The scars on his torso are a constant reminder of the armed robbery in which Chuck Blevins was shot last year. Blevins, who has a concealed-carry permit, responded by drawing his gun and returning fire, wounding both of the men who were robbing him on a Near East Side street corner.
The scars on his torso are a constant reminder of the armed robbery in which Chuck Blevins was shot last year.
Blevins, who has a concealed-carry permit, responded by drawing his gun and returning fire, wounding both of the men who were robbing him on a Near East Side street corner.
He lifted his shirt yesterday in a Franklin County courtroom to show a judge the entrance wound, the exit wound and the scars from the surgeries he endured. Surgeons repaired his stomach and removed part of his upper colon where the bullet tore through, he said.

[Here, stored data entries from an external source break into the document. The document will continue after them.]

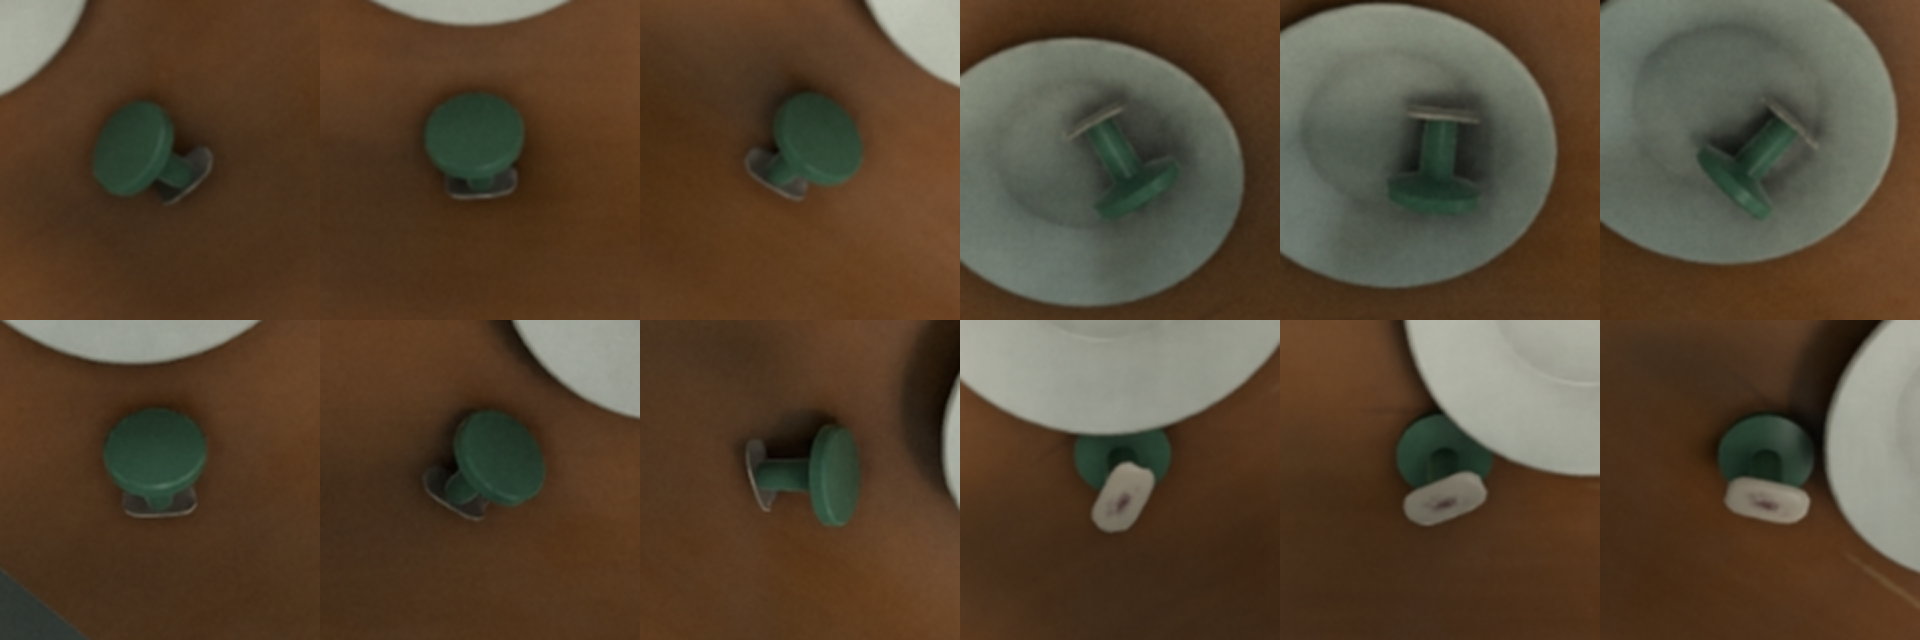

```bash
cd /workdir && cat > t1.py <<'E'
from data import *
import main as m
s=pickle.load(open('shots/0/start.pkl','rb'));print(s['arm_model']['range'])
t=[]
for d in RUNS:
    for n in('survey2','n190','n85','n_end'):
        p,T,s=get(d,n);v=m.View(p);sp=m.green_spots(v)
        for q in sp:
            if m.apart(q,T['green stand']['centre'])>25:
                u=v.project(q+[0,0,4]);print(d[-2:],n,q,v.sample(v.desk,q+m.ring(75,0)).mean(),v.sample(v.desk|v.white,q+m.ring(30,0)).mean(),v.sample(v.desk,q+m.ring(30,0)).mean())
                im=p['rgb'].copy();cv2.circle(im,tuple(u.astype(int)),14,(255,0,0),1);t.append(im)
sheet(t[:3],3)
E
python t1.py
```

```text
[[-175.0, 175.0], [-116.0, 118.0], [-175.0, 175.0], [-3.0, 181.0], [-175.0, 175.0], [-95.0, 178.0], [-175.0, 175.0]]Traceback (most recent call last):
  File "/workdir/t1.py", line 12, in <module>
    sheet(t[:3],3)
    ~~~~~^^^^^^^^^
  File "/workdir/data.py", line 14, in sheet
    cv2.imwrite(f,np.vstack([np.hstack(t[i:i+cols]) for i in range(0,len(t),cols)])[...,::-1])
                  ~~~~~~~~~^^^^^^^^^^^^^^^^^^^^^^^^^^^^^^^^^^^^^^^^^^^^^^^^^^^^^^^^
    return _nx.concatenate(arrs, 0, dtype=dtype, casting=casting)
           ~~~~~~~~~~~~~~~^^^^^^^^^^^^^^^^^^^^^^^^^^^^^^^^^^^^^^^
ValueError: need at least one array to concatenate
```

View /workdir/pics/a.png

Blevins, 41, can’t eat much now without getting sick, he told the judge, and he has problems going to the bathroom. He continues to work in auto repair, his occupation of 20 years, but lacks the strength to lift tires or other heavy objects.
“I never had serious physical problems before, but now I do, and I probably will for the rest of my life,” he said.
Common Pleas Judge Pat Sheeran sentenced each of the robbers, Devante L. Michael, 19, and Alexander C. Pinkston, 22, to 20 years in prison — two years short of the maximum. Both men pleaded guilty in March to aggravated robbery and felonious assault with gun specifications.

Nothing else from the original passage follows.